Donc j'en suis président, on a même un compte bancaire où il y a rien dessus pour le moment. Mais le but c'est ça, c'est que si on nous propose, si par exemple on a quelqu'un qui veut financer un actif qui nous dit "Avec cet actif, je vais créer une valeur." Et là pour le coup, elle est concrète hein quand on dit l'amélioration de l'eau.
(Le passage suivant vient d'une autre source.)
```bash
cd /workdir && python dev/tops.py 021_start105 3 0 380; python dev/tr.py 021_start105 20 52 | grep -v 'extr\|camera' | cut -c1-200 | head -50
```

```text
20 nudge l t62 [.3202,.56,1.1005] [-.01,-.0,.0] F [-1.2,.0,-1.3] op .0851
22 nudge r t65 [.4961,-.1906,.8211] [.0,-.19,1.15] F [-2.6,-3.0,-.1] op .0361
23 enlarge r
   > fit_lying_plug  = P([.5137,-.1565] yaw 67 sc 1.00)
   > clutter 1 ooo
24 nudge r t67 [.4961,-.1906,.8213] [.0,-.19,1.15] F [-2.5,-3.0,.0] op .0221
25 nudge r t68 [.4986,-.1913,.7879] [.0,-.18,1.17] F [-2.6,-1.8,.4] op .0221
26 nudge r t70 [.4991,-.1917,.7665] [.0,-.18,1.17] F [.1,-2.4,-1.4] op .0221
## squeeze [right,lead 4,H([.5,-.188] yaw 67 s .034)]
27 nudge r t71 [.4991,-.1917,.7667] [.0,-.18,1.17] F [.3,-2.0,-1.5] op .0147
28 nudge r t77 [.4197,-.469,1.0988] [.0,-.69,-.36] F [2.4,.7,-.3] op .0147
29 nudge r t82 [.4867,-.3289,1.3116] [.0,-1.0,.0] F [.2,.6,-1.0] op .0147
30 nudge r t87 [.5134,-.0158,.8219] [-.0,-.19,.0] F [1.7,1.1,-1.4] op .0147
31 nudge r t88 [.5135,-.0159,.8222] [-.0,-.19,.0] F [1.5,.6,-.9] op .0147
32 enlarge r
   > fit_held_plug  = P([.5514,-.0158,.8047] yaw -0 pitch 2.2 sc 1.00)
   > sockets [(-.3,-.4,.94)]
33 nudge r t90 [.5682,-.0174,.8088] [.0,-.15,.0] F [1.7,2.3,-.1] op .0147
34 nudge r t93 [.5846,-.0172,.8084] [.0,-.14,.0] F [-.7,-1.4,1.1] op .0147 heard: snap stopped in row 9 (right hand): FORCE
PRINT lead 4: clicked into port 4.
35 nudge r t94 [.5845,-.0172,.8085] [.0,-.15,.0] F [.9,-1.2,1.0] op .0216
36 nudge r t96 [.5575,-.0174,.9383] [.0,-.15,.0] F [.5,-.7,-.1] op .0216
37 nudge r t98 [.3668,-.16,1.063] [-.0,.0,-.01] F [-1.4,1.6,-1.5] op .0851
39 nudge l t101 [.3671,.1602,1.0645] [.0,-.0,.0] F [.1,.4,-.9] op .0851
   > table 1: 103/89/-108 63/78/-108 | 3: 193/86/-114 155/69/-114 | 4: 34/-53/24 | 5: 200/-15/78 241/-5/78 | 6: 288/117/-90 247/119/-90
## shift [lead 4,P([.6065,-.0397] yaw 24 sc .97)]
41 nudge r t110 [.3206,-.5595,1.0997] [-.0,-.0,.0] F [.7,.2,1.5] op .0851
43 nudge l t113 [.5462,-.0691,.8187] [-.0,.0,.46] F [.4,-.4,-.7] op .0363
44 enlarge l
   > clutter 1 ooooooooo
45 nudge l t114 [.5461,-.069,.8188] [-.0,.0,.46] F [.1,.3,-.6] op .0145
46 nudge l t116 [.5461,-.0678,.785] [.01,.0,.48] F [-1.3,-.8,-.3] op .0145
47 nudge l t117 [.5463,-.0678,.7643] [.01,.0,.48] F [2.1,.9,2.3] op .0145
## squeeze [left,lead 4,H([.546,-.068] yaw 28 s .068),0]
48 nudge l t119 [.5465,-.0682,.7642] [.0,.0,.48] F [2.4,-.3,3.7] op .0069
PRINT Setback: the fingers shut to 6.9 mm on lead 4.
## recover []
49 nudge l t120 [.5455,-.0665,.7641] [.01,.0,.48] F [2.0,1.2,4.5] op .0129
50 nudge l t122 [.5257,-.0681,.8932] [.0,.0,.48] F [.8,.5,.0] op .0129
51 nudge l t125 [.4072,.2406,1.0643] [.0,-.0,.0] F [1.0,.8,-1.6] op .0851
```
Vous voyez, c'est très concret. Je crois que j'avais déjà utilisé aussi en commission euh un exemple, c'est-à-dire des euh des éleveurs de brebis dans le Cantal qui élevaient des brebis bio. Ah zut, c'était le Cantal encore.

Donc c'était du côté de Rodèz. Voilà. Ah, c'est c'est la Veyon, c'est mieux.

Alors donc oui, d'ailleurs je sais pas si Non, on fait pas de crocfort dans dans le Cantal. Non, on fait du Cantal dans le Cantal évidemment hein. Donc et donc en fait la manière dont ces brebis faisaient du lait bio, c'était en broutant de la fougère.

Et brouter de la fougère en fait ça fait réduire les risques d'incendie. Là, quand vous êtes en train de chercher un financement, vous êtes très concret. C'est-à-dire quand vous disiez est-ce que c'est actif est abstrait ?

Là, c'est très concret. Je vais vous dire, vous avez un fond d'assurance qui dit moi je vous pai les brebis abroutés, je me fiche complètement de la valeur du lait et de ce que on fait avec. C'estàdire, vous avez un actif qui se crée à côté du flux et souvent il est très concret et même il est tellement concret que l'investisseur considère que là il aura plus de chance d'avoir un rendement parce que on crée beaucoup plus d'actifs objectivement que lorsque il va essayer d'investir dans le rockfort et l'appétit des Français ou de des consommateurs internationaux pour ce type de fromage.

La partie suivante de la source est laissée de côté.